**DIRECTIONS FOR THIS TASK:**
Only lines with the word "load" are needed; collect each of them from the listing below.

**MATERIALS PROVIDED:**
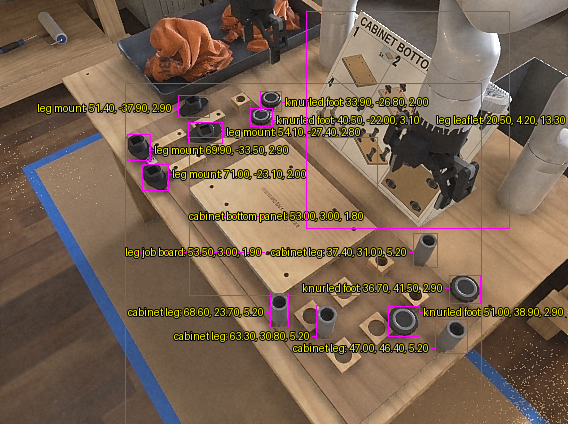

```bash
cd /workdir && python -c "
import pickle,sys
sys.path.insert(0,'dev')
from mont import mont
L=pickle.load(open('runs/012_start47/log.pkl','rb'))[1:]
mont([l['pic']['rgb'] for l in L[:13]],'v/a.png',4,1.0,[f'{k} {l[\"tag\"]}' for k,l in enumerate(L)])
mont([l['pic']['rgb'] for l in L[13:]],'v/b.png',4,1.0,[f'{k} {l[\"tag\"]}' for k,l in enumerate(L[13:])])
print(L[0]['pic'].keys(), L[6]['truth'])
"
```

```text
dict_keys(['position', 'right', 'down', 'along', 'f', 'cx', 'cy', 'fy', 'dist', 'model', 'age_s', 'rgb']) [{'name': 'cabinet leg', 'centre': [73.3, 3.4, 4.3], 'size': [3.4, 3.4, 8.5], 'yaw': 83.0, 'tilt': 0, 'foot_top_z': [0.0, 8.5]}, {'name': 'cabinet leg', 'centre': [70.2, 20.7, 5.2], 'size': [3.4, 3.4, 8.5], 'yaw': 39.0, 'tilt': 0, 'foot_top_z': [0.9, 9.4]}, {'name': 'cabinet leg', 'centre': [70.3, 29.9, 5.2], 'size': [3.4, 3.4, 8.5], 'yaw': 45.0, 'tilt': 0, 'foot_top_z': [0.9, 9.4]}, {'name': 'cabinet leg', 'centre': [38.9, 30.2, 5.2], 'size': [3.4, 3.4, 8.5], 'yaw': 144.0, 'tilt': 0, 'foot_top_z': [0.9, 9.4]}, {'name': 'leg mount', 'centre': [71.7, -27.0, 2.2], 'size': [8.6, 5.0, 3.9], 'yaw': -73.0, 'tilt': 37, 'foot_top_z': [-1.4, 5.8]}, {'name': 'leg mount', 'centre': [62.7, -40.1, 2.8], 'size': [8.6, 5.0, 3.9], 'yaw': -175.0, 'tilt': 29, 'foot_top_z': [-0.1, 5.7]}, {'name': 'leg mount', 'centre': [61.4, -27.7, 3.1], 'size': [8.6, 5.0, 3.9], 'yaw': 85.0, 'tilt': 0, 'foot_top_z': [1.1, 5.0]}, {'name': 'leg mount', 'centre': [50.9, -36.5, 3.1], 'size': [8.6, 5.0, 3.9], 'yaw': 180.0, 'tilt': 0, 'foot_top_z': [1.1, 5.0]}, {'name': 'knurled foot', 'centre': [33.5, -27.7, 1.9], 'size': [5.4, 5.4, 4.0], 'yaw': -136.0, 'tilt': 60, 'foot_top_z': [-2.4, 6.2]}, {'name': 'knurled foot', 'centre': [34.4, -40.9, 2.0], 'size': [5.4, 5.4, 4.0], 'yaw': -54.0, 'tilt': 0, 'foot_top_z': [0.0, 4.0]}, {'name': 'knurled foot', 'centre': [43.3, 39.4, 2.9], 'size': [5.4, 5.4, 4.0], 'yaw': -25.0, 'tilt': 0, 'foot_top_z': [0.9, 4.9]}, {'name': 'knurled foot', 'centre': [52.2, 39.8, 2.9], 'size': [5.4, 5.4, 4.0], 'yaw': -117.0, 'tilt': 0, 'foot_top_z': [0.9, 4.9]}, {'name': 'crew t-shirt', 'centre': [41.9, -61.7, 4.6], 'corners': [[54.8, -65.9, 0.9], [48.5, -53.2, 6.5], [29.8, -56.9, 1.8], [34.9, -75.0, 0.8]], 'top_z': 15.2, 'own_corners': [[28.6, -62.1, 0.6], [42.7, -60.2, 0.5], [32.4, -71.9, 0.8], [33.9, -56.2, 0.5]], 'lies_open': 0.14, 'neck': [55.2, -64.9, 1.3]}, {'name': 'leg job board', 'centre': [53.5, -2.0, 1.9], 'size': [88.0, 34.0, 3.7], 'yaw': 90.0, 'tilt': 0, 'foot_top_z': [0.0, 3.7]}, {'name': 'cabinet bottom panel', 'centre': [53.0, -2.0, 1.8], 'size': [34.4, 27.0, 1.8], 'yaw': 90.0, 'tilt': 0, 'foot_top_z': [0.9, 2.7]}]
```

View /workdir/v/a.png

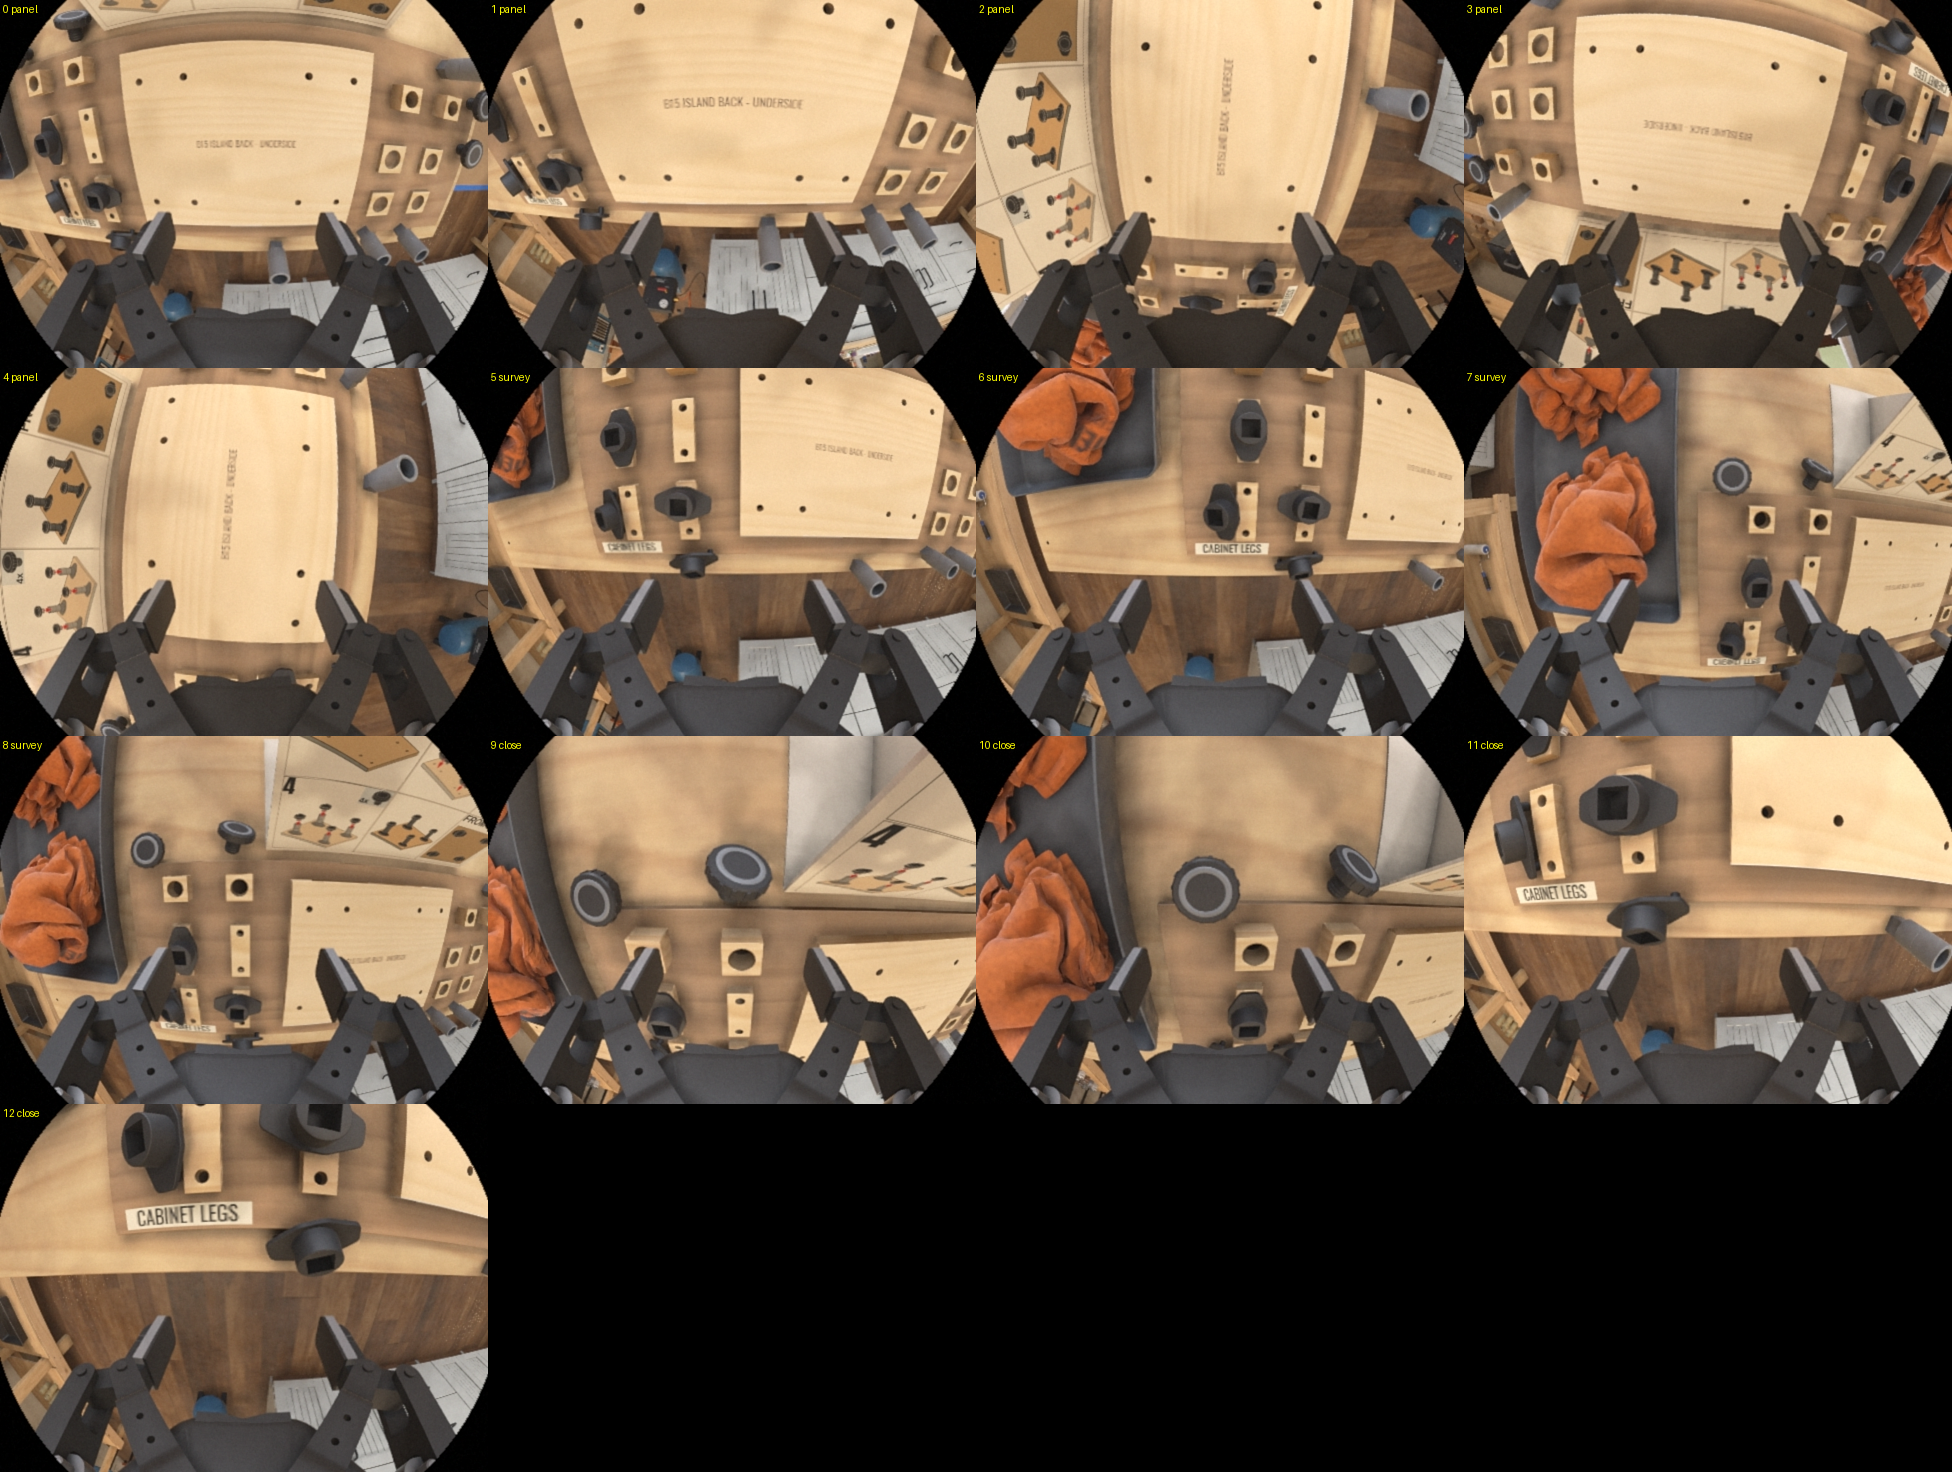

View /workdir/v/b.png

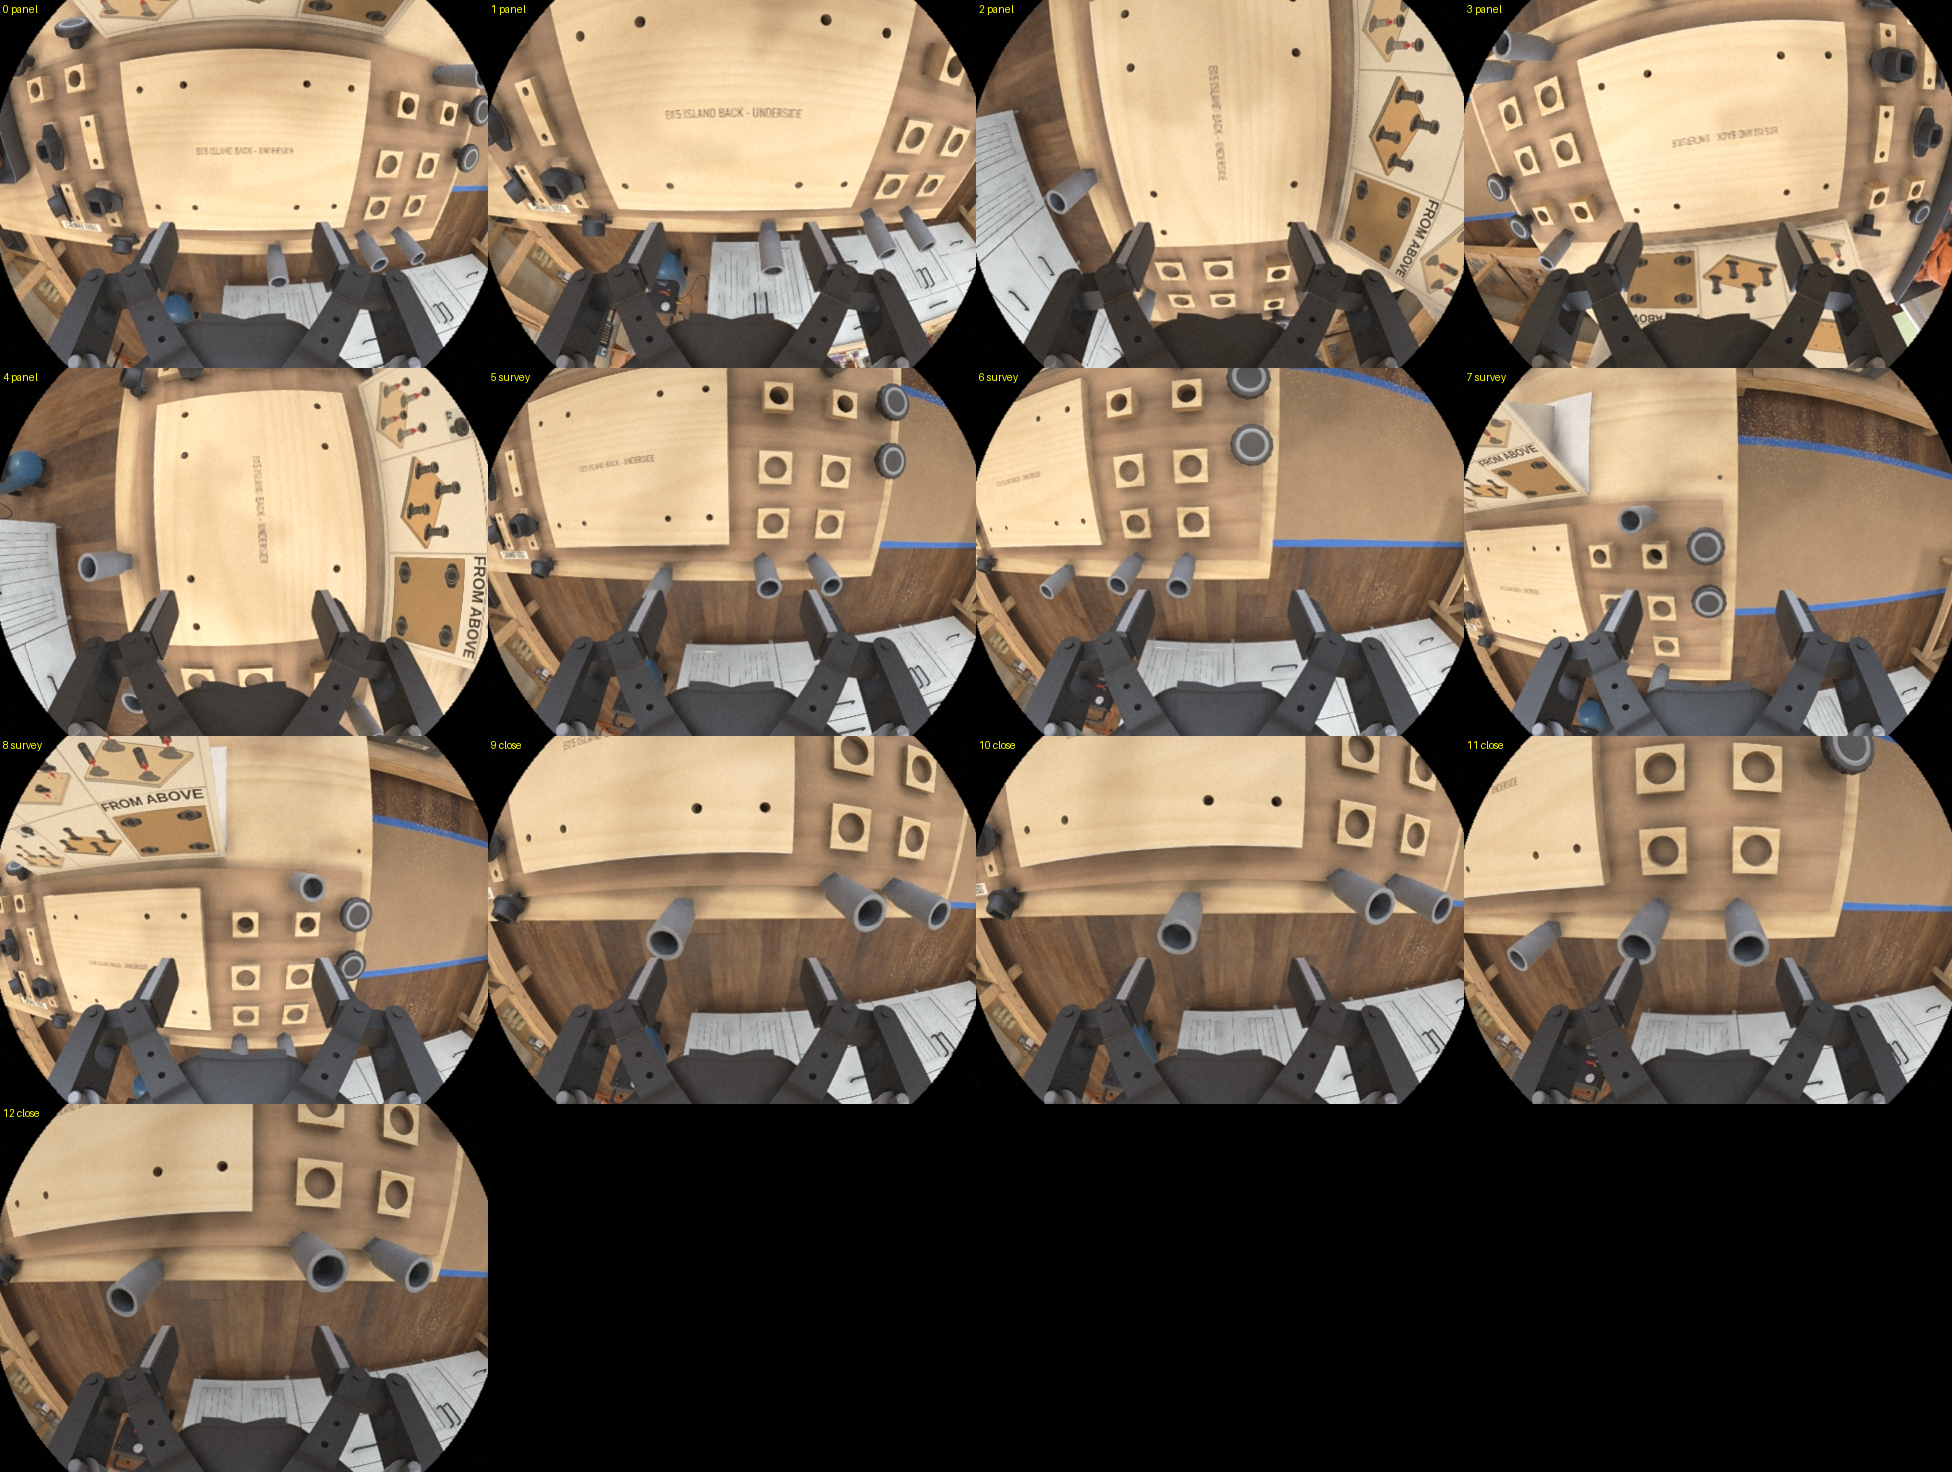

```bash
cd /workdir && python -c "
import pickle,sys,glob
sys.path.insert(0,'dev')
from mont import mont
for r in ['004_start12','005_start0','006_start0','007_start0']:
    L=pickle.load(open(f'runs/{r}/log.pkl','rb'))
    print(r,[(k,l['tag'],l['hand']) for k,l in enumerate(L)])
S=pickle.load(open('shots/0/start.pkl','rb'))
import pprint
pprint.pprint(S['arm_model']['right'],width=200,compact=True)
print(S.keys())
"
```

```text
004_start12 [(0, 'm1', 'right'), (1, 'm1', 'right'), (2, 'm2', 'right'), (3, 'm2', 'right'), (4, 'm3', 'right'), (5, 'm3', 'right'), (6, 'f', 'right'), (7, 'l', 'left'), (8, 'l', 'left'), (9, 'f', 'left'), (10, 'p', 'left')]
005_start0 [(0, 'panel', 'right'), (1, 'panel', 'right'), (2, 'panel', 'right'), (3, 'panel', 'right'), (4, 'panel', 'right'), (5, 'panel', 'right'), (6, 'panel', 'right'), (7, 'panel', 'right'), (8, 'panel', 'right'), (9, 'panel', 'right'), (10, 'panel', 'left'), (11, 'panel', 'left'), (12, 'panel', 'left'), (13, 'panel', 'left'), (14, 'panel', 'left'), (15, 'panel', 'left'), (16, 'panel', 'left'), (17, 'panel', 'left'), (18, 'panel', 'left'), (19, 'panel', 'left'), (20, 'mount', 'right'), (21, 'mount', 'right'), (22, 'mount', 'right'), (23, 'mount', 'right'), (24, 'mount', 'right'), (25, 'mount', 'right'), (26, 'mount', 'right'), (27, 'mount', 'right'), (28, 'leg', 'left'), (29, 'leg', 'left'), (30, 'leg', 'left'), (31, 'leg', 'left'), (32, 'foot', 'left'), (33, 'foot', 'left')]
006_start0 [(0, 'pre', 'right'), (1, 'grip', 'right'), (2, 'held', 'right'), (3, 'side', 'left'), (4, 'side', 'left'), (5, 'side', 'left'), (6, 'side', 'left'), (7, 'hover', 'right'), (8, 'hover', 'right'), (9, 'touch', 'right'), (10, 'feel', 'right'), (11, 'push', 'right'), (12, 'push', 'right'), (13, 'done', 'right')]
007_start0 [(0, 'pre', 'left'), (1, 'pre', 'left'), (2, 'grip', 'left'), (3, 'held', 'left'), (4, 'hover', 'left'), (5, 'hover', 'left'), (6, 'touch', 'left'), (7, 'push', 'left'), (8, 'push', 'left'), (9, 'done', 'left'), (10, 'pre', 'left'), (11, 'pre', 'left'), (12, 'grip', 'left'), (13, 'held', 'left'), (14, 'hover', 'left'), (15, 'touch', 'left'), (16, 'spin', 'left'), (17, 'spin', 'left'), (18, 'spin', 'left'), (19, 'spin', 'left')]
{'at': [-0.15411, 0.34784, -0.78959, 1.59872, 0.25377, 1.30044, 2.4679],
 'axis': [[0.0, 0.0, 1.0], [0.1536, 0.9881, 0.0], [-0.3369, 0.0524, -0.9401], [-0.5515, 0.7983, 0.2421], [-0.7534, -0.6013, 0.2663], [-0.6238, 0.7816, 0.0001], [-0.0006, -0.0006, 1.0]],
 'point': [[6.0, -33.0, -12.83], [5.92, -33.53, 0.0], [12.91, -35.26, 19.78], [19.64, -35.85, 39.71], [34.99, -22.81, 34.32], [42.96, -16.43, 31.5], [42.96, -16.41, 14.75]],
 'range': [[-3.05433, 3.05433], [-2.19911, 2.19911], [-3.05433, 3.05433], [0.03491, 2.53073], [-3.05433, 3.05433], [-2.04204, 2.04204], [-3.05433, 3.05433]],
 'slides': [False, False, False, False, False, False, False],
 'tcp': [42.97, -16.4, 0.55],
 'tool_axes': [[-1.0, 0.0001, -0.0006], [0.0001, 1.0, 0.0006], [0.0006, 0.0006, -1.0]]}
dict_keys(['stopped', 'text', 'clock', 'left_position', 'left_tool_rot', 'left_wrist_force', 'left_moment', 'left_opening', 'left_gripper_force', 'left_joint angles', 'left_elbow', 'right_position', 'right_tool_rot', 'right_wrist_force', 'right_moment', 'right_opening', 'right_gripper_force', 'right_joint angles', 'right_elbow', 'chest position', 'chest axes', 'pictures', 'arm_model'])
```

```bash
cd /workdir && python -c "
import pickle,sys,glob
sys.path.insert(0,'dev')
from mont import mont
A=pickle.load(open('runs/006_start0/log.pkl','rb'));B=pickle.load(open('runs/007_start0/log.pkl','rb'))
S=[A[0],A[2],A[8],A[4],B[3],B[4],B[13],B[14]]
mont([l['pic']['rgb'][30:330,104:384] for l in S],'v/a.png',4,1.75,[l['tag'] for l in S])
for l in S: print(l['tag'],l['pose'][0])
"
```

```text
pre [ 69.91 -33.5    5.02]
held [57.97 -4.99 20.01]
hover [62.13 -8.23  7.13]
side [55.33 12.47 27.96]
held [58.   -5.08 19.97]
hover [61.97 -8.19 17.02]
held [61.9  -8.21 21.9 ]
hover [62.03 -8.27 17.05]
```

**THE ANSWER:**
L=pickle.load(open('runs/012_start47/log.pkl','rb'))[1:]
    L=pickle.load(open(f'runs/{r}/log.pkl','rb'))
S=pickle.load(open('shots/0/start.pkl','rb'))
A=pickle.load(open('runs/006_start0/log.pkl','rb'));B=pickle.load(open('runs/007_start0/log.pkl','rb'))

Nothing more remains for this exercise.